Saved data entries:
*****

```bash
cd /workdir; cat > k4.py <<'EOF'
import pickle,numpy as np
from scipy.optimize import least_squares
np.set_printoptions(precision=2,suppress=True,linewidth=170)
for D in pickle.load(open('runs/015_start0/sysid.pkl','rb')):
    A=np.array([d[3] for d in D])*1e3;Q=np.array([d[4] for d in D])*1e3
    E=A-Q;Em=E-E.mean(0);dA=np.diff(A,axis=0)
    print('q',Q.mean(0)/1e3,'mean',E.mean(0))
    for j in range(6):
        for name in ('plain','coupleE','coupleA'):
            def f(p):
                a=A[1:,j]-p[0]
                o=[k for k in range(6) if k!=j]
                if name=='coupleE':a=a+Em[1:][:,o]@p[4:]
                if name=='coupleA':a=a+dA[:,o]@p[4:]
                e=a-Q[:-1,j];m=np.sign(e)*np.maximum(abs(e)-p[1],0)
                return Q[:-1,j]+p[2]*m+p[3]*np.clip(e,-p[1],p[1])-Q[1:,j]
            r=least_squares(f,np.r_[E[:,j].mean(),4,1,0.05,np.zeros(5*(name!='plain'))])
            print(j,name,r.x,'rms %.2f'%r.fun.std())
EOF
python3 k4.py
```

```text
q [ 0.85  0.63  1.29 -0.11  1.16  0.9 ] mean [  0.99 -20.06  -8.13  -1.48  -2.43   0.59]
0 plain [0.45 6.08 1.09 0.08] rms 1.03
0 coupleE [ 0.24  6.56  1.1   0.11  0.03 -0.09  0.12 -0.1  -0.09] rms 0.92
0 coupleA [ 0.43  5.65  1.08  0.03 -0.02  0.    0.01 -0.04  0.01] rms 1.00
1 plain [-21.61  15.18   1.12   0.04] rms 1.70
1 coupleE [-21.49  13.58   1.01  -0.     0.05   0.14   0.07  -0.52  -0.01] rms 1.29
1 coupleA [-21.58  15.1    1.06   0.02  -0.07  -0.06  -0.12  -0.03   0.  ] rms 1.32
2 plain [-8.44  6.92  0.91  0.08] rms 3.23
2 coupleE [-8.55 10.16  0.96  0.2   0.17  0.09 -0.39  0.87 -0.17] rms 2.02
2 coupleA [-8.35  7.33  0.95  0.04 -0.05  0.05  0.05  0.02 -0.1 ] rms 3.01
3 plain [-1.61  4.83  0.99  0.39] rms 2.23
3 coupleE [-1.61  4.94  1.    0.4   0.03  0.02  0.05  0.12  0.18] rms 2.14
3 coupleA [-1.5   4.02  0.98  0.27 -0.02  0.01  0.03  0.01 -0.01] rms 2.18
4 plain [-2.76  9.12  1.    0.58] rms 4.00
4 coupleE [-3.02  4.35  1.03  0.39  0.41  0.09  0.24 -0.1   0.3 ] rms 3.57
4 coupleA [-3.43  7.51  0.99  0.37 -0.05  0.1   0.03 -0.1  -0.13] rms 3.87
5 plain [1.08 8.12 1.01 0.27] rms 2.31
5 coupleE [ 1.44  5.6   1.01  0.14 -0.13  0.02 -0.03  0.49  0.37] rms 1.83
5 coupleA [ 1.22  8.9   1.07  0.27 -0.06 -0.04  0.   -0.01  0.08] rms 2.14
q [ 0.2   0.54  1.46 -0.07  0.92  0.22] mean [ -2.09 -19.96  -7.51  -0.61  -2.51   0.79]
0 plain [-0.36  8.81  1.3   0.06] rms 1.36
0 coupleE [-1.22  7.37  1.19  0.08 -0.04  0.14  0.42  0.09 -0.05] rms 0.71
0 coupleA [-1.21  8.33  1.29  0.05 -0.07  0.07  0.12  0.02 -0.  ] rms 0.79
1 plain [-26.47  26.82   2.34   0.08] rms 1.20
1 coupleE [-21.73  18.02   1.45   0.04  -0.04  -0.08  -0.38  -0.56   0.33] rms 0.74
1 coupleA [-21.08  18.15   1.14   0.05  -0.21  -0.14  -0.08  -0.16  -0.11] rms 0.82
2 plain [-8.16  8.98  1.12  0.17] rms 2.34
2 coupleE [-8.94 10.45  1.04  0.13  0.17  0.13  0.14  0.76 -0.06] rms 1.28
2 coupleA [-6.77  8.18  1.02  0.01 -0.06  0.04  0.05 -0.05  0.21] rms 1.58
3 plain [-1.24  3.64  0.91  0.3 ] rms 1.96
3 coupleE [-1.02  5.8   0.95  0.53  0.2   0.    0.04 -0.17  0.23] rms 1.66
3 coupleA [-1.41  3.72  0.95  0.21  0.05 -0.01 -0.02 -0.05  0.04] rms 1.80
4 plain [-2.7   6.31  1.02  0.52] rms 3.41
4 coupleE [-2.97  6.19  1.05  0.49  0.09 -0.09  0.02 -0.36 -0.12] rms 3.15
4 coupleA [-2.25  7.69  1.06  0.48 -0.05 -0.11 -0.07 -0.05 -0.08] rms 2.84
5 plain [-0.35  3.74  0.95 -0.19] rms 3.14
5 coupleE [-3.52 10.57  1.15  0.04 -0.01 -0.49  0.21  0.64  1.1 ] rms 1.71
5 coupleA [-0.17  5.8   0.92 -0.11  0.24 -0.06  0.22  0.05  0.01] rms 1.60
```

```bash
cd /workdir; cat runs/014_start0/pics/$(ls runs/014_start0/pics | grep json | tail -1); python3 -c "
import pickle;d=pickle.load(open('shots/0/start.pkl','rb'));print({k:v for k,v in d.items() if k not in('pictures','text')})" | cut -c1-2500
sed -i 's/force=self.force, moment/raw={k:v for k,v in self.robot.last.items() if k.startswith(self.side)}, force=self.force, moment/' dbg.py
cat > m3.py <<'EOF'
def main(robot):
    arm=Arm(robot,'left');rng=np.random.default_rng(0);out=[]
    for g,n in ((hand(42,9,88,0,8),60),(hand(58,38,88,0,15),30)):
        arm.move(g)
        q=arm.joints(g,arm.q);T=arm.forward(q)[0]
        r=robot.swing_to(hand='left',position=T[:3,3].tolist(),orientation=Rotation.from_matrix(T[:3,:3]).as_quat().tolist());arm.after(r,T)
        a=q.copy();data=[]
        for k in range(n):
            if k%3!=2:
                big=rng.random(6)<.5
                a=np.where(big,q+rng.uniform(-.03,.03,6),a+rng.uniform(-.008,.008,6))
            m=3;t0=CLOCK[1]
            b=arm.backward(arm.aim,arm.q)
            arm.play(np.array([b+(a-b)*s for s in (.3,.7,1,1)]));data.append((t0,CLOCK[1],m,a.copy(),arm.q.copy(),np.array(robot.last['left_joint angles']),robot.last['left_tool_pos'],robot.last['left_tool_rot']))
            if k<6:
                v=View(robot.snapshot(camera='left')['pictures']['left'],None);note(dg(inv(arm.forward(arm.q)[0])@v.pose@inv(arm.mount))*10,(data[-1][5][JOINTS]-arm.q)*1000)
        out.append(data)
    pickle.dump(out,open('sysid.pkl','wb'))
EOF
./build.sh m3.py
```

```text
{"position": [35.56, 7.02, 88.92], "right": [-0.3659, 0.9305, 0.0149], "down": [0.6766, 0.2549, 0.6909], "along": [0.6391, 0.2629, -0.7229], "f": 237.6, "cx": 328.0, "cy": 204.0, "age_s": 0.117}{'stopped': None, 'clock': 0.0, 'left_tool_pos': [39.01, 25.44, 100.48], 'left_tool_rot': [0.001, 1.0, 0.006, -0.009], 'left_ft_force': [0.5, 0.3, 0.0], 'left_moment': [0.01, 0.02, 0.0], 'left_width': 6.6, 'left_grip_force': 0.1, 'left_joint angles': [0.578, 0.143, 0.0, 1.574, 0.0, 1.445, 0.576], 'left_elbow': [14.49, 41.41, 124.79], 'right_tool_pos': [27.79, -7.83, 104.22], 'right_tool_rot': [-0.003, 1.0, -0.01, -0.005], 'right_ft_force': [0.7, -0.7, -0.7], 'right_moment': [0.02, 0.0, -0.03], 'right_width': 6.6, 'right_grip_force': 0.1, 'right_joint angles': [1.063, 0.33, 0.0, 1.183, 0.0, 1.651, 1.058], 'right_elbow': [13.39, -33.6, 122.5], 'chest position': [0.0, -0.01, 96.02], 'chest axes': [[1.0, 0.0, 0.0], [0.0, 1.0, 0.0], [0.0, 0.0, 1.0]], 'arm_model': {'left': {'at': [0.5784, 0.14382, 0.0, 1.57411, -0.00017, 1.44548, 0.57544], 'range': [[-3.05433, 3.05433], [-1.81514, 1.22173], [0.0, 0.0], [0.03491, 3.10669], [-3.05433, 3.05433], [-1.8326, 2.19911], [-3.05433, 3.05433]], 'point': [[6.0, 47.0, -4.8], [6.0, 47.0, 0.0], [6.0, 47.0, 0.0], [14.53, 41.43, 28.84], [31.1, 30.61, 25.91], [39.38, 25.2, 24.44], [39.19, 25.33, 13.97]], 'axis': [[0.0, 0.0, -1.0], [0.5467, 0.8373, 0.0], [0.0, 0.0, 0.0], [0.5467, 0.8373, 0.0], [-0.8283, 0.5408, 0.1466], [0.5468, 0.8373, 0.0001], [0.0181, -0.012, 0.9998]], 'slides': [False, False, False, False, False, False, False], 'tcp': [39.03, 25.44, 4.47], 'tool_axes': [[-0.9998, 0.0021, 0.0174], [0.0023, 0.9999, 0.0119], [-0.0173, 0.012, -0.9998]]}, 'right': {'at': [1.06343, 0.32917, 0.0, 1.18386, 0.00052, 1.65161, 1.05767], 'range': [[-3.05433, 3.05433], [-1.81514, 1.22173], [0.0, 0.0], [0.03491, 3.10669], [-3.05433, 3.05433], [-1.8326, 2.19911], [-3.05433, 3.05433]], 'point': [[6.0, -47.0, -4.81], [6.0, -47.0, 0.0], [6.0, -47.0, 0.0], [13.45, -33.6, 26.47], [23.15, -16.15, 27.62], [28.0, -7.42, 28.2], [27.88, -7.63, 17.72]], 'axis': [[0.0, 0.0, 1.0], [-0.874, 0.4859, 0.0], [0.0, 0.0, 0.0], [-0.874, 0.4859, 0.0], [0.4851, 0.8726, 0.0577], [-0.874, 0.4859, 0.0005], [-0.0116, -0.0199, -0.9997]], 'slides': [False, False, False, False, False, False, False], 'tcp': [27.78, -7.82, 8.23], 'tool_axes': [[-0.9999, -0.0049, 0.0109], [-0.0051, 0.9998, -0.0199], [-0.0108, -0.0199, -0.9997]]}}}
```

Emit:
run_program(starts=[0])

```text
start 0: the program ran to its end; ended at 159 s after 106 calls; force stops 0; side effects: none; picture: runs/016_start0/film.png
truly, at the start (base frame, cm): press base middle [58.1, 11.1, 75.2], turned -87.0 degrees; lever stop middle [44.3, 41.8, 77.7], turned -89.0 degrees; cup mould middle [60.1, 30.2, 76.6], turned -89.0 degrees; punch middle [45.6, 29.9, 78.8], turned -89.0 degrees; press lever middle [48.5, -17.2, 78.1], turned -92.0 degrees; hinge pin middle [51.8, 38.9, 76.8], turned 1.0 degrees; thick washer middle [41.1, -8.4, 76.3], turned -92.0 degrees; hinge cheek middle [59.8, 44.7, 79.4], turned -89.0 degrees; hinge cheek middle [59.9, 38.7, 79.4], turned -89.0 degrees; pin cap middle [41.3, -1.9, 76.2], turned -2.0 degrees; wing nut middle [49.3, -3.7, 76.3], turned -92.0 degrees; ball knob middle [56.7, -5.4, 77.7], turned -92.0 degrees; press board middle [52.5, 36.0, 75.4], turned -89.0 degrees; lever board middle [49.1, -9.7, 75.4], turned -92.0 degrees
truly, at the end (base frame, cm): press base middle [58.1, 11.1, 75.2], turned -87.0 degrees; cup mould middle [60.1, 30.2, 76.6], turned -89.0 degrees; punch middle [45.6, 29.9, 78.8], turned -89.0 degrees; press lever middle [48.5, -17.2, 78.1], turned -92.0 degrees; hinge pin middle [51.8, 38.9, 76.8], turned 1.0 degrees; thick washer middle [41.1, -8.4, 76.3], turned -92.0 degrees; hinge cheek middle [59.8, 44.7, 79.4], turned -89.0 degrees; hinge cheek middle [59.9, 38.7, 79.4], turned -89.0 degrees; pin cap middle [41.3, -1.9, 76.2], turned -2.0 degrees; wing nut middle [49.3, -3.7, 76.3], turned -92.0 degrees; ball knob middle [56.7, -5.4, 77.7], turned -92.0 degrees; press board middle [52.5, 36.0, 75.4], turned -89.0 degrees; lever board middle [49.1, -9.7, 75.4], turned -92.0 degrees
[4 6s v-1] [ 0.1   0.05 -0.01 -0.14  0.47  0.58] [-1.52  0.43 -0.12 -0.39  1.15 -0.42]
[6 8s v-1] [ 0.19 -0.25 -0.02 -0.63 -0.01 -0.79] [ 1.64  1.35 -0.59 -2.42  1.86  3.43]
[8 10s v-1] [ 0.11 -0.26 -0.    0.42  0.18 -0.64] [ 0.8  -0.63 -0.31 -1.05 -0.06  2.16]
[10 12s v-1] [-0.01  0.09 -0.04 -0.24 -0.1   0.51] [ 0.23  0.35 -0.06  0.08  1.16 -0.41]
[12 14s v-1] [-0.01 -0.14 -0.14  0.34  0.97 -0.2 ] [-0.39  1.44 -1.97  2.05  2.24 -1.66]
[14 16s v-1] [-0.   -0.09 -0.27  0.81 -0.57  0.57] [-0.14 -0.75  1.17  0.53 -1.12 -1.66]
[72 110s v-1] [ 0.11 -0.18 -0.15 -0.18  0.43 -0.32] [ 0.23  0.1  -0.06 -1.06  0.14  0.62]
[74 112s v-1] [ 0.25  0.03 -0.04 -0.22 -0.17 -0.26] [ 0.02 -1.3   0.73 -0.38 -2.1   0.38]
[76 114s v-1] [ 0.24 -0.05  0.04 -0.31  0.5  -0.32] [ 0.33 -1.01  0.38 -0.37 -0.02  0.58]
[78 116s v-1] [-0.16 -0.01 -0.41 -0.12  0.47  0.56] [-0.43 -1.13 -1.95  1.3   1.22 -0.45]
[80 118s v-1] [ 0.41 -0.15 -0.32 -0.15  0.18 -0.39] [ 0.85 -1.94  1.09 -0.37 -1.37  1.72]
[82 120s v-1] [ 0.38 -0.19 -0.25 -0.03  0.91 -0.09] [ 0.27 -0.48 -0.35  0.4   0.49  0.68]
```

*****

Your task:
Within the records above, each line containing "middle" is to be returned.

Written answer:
truly, at the start (base frame, cm): press base middle [58.1, 11.1, 75.2], turned -87.0 degrees; lever stop middle [44.3, 41.8, 77.7], turned -89.0 degrees; cup mould middle [60.1, 30.2, 76.6], turned -89.0 degrees; punch middle [45.6, 29.9, 78.8], turned -89.0 degrees; press lever middle [48.5, -17.2, 78.1], turned -92.0 degrees; hinge pin middle [51.8, 38.9, 76.8], turned 1.0 degrees; thick washer middle [41.1, -8.4, 76.3], turned -92.0 degrees; hinge cheek middle [59.8, 44.7, 79.4], turned -89.0 degrees; hinge cheek middle [59.9, 38.7, 79.4], turned -89.0 degrees; pin cap middle [41.3, -1.9, 76.2], turned -2.0 degrees; wing nut middle [49.3, -3.7, 76.3], turned -92.0 degrees; ball knob middle [56.7, -5.4, 77.7], turned -92.0 degrees; press board middle [52.5, 36.0, 75.4], turned -89.0 degrees; lever board middle [49.1, -9.7, 75.4], turned -92.0 degrees
truly, at the end (base frame, cm): press base middle [58.1, 11.1, 75.2], turned -87.0 degrees; cup mould middle [60.1, 30.2, 76.6], turned -89.0 degrees; punch middle [45.6, 29.9, 78.8], turned -89.0 degrees; press lever middle [48.5, -17.2, 78.1], turned -92.0 degrees; hinge pin middle [51.8, 38.9, 76.8], turned 1.0 degrees; thick washer middle [41.1, -8.4, 76.3], turned -92.0 degrees; hinge cheek middle [59.8, 44.7, 79.4], turned -89.0 degrees; hinge cheek middle [59.9, 38.7, 79.4], turned -89.0 degrees; pin cap middle [41.3, -1.9, 76.2], turned -2.0 degrees; wing nut middle [49.3, -3.7, 76.3], turned -92.0 degrees; ball knob middle [56.7, -5.4, 77.7], turned -92.0 degrees; press board middle [52.5, 36.0, 75.4], turned -89.0 degrees; lever board middle [49.1, -9.7, 75.4], turned -92.0 degrees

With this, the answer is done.